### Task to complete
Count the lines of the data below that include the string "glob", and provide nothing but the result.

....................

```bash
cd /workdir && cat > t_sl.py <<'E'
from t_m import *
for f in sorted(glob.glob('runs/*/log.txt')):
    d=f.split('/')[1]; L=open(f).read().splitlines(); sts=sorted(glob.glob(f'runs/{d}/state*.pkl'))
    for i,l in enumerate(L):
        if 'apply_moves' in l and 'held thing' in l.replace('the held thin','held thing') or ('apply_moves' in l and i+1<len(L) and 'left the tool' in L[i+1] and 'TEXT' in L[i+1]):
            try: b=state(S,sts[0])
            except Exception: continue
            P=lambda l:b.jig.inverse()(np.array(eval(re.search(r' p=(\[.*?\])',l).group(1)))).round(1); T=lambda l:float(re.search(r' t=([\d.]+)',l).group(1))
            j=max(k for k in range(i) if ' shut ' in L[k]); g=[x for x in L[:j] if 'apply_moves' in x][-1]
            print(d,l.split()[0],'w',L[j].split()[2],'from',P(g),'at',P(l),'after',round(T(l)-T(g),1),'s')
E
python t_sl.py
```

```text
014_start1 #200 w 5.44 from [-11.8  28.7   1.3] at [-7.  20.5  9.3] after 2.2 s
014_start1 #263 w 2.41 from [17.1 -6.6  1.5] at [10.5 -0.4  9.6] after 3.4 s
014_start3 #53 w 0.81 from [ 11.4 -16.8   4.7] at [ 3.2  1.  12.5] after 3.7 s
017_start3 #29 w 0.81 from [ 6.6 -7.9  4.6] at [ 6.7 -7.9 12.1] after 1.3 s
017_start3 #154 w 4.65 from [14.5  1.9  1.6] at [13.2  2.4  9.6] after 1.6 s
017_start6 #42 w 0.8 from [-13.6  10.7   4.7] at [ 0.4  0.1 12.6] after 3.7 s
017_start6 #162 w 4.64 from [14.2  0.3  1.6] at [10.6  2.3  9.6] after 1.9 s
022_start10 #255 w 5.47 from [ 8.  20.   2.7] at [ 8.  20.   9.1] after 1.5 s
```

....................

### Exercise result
2